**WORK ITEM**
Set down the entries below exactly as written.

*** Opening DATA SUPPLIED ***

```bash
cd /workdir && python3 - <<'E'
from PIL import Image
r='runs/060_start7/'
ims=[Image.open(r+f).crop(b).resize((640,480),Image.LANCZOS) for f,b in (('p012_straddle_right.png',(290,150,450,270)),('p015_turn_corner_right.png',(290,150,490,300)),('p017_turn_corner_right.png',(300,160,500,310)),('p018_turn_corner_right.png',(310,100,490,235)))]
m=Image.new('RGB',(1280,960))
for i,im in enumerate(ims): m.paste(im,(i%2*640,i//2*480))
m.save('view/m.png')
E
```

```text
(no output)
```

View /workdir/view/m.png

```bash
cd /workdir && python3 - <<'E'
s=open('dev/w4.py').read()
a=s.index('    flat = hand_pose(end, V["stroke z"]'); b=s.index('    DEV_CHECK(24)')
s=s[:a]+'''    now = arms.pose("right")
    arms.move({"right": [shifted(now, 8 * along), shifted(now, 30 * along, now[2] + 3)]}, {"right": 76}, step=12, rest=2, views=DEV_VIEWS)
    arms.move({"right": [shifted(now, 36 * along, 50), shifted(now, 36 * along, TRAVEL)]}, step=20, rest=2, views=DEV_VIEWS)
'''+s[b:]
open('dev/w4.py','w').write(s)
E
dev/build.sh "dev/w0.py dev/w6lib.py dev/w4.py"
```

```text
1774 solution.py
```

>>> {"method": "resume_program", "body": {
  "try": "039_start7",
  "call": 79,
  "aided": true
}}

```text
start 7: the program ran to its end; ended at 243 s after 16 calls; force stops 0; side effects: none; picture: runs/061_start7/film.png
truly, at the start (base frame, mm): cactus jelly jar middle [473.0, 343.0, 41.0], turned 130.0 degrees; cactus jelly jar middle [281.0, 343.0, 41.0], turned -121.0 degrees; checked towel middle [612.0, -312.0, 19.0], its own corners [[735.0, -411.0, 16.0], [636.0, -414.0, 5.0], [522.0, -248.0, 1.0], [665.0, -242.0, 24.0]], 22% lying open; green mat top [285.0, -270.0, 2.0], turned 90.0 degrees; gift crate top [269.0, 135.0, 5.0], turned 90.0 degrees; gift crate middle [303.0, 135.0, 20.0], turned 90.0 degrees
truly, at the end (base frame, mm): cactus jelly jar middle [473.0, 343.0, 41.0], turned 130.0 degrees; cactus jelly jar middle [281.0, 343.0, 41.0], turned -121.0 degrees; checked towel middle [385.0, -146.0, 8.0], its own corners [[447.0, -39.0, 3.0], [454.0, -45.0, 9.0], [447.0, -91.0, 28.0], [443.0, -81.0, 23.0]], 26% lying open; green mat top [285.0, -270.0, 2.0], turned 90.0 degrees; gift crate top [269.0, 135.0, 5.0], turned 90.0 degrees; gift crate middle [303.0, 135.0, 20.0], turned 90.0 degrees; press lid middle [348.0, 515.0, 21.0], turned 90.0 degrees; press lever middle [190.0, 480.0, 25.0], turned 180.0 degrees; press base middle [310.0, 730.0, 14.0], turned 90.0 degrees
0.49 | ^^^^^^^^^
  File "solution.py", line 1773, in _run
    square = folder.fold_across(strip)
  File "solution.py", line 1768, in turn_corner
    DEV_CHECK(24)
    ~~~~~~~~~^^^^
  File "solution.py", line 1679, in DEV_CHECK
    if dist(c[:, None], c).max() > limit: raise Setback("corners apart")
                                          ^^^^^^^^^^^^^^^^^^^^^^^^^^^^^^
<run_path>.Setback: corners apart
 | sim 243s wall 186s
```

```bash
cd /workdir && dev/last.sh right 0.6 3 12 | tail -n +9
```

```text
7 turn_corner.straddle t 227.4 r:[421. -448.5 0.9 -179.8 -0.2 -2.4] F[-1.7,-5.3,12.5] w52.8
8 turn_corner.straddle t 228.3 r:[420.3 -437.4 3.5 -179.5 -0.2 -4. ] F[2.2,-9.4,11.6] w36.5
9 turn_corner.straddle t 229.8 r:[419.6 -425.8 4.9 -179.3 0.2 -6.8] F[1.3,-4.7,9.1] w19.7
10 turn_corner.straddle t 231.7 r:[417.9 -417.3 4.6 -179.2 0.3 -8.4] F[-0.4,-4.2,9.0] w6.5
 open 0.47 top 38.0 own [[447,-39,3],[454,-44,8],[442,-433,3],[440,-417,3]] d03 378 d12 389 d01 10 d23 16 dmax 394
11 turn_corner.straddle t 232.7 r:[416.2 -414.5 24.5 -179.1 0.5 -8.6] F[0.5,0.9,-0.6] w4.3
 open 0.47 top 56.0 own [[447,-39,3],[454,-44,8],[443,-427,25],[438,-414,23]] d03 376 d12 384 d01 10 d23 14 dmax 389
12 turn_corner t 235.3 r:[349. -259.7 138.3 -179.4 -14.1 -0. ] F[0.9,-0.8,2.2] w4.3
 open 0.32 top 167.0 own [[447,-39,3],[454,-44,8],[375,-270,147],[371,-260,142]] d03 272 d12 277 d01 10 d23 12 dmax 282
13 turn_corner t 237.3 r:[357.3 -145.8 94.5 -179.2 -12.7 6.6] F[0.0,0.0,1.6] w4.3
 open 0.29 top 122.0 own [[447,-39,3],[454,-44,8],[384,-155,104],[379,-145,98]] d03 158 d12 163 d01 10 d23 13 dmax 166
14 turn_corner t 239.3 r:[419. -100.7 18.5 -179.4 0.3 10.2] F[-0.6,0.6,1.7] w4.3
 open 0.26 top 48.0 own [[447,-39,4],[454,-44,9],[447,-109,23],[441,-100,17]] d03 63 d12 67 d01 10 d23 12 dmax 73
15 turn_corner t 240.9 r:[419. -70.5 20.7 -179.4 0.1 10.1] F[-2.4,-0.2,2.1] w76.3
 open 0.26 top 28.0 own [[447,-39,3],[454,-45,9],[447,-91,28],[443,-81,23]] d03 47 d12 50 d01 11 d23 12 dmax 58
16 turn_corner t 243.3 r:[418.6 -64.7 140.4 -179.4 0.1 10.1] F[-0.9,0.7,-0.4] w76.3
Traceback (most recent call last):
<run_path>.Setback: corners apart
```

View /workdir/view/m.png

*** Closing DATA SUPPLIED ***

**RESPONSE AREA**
```bash
cd /workdir && python3 - <<'E'
from PIL import Image
r='runs/060_start7/'
ims=[Image.open(r+f).crop(b).resize((640,480),Image.LANCZOS) for f,b in (('p012_straddle_right.png',(290,150,450,270)),('p015_turn_corner_right.png',(290,150,490,300)),('p017_turn_corner_right.png',(300,160,500,310)),('p018_turn_corner_right.png',(310,100,490,235)))]
m=Image.new('RGB',(1280,960))
for i,im in enumerate(ims): m.paste(im,(i%2*640,i//2*480))
m.save('view/m.png')
E
```

```text
(no output)
```

View /workdir/view/m.png

```bash
cd /workdir && python3 - <<'E'
s=open('dev/w4.py').read()
a=s.index('    flat = hand_pose(end, V["stroke z"]'); b=s.index('    DEV_CHECK(24)')
s=s[:a]+'''    now = arms.pose("right")
    arms.move({"right": [shifted(now, 8 * along), shifted(now, 30 * along, now[2] + 3)]}, {"right": 76}, step=12, rest=2, views=DEV_VIEWS)
    arms.move({"right": [shifted(now, 36 * along, 50), shifted(now, 36 * along, TRAVEL)]}, step=20, rest=2, views=DEV_VIEWS)
'''+s[b:]
open('dev/w4.py','w').write(s)
E
dev/build.sh "dev/w0.py dev/w6lib.py dev/w4.py"
```

```text
1774 solution.py
```

>>> {"method": "resume_program", "body": {
  "try": "039_start7",
  "call": 79,
  "aided": true
}}

```text
start 7: the program ran to its end; ended at 243 s after 16 calls; force stops 0; side effects: none; picture: runs/061_start7/film.png
truly, at the start (base frame, mm): cactus jelly jar middle [473.0, 343.0, 41.0], turned 130.0 degrees; cactus jelly jar middle [281.0, 343.0, 41.0], turned -121.0 degrees; checked towel middle [612.0, -312.0, 19.0], its own corners [[735.0, -411.0, 16.0], [636.0, -414.0, 5.0], [522.0, -248.0, 1.0], [665.0, -242.0, 24.0]], 22% lying open; green mat top [285.0, -270.0, 2.0], turned 90.0 degrees; gift crate top [269.0, 135.0, 5.0], turned 90.0 degrees; gift crate middle [303.0, 135.0, 20.0], turned 90.0 degrees
truly, at the end (base frame, mm): cactus jelly jar middle [473.0, 343.0, 41.0], turned 130.0 degrees; cactus jelly jar middle [281.0, 343.0, 41.0], turned -121.0 degrees; checked towel middle [385.0, -146.0, 8.0], its own corners [[447.0, -39.0, 3.0], [454.0, -45.0, 9.0], [447.0, -91.0, 28.0], [443.0, -81.0, 23.0]], 26% lying open; green mat top [285.0, -270.0, 2.0], turned 90.0 degrees; gift crate top [269.0, 135.0, 5.0], turned 90.0 degrees; gift crate middle [303.0, 135.0, 20.0], turned 90.0 degrees; press lid middle [348.0, 515.0, 21.0], turned 90.0 degrees; press lever middle [190.0, 480.0, 25.0], turned 180.0 degrees; press base middle [310.0, 730.0, 14.0], turned 90.0 degrees
0.49 | ^^^^^^^^^
  File "solution.py", line 1773, in _run
    square = folder.fold_across(strip)
  File "solution.py", line 1768, in turn_corner
    DEV_CHECK(24)
    ~~~~~~~~~^^^^
  File "solution.py", line 1679, in DEV_CHECK
    if dist(c[:, None], c).max() > limit: raise Setback("corners apart")
                                          ^^^^^^^^^^^^^^^^^^^^^^^^^^^^^^
<run_path>.Setback: corners apart
 | sim 243s wall 186s
```

```bash
cd /workdir && dev/last.sh right 0.6 3 12 | tail -n +9
```

```text
7 turn_corner.straddle t 227.4 r:[421. -448.5 0.9 -179.8 -0.2 -2.4] F[-1.7,-5.3,12.5] w52.8
8 turn_corner.straddle t 228.3 r:[420.3 -437.4 3.5 -179.5 -0.2 -4. ] F[2.2,-9.4,11.6] w36.5
9 turn_corner.straddle t 229.8 r:[419.6 -425.8 4.9 -179.3 0.2 -6.8] F[1.3,-4.7,9.1] w19.7
10 turn_corner.straddle t 231.7 r:[417.9 -417.3 4.6 -179.2 0.3 -8.4] F[-0.4,-4.2,9.0] w6.5
 open 0.47 top 38.0 own [[447,-39,3],[454,-44,8],[442,-433,3],[440,-417,3]] d03 378 d12 389 d01 10 d23 16 dmax 394
11 turn_corner.straddle t 232.7 r:[416.2 -414.5 24.5 -179.1 0.5 -8.6] F[0.5,0.9,-0.6] w4.3
 open 0.47 top 56.0 own [[447,-39,3],[454,-44,8],[443,-427,25],[438,-414,23]] d03 376 d12 384 d01 10 d23 14 dmax 389
12 turn_corner t 235.3 r:[349. -259.7 138.3 -179.4 -14.1 -0. ] F[0.9,-0.8,2.2] w4.3
 open 0.32 top 167.0 own [[447,-39,3],[454,-44,8],[375,-270,147],[371,-260,142]] d03 272 d12 277 d01 10 d23 12 dmax 282
13 turn_corner t 237.3 r:[357.3 -145.8 94.5 -179.2 -12.7 6.6] F[0.0,0.0,1.6] w4.3
 open 0.29 top 122.0 own [[447,-39,3],[454,-44,8],[384,-155,104],[379,-145,98]] d03 158 d12 163 d01 10 d23 13 dmax 166
14 turn_corner t 239.3 r:[419. -100.7 18.5 -179.4 0.3 10.2] F[-0.6,0.6,1.7] w4.3
 open 0.26 top 48.0 own [[447,-39,4],[454,-44,9],[447,-109,23],[441,-100,17]] d03 63 d12 67 d01 10 d23 12 dmax 73
15 turn_corner t 240.9 r:[419. -70.5 20.7 -179.4 0.1 10.1] F[-2.4,-0.2,2.1] w76.3
 open 0.26 top 28.0 own [[447,-39,3],[454,-45,9],[447,-91,28],[443,-81,23]] d03 47 d12 50 d01 11 d23 12 dmax 58
16 turn_corner t 243.3 r:[418.6 -64.7 140.4 -179.4 0.1 10.1] F[-0.9,0.7,-0.4] w76.3
Traceback (most recent call last):
<run_path>.Setback: corners apart
```

View /workdir/view/m.png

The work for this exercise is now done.